Now, amidst growing controversy, a federal judge has taken the FDA’s stance one step further and has ordered Flawless Beauty, a New Jersey company selling unapproved skin-whitening products (including skin-lightening injections), to stop distributing its due to serious health risks associated with the injections.
The main ingredient in the skin-lightening injections is glutathione, a substance found in every cell in our bodies. It acts as an antioxidant and helps to prevent cellular damage and neutralize free radicals. It also helps to prevent the activation of tyrosinase (the enzyme that helps produce more melanin) by reducing free radicals that can activate it and cause an increase in melanin production. The U.S. Department of Justice filed a complaint for permanent injunction on the FDA’s behalf, citing Flawless Beauty for selling unapproved and mislabeled drugs (including products without FDA approval that were labeled FDA approved) that pose serious health risks, in particular the skin-whitening injectables that contain glutathione.
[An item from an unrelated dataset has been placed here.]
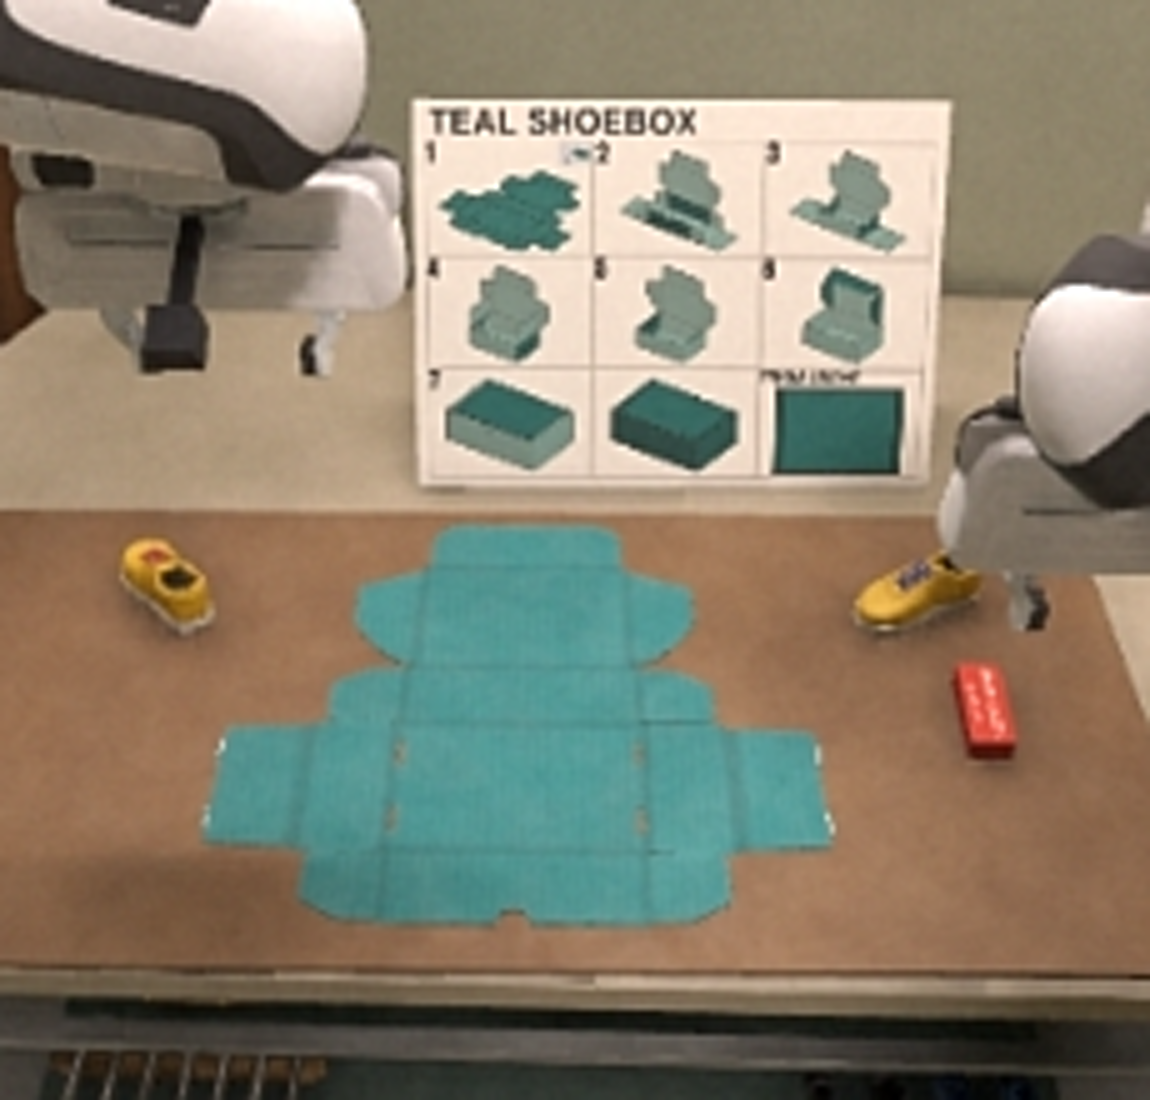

The risks associated with Flawless Beauty’s products are infection, toxic systemic reactions and damage to nerves or blood vessels. In addition to the products that contain the skin lightening agents, the company also sold various products that contained human placenta, another ingredient that is said to pose serious risks. Donald D. Ashley, J.D. the director of the FDA’s Office of Compliance said, “Despite repeated warnings, Flawless Beauty continued to put patients at risk by selling potentially dangerous and unproven treatments to consumers. We urge consumers to beware of these and other unproven drug products that use deceptive marketing tactics to sell their unsafe products.”
The order prohibits Flawless Beauty and its owners from importing, manufacturing or distributing any products until they comply with federal regulations. The company now has to recall all ampules, vials and injectable products sold as part of their skin whitening kits under its various brand names (like Rlumin, Tatiomax, Laennec, Saluta, Tationil, Laroscorbine and more). As of now, the FDA has not approved the use of injectable skin lightening or whitening and continues to crack down on unapproved and deceptively labeled drugs that are currently on the market that mislead consumers into thinking otherwise.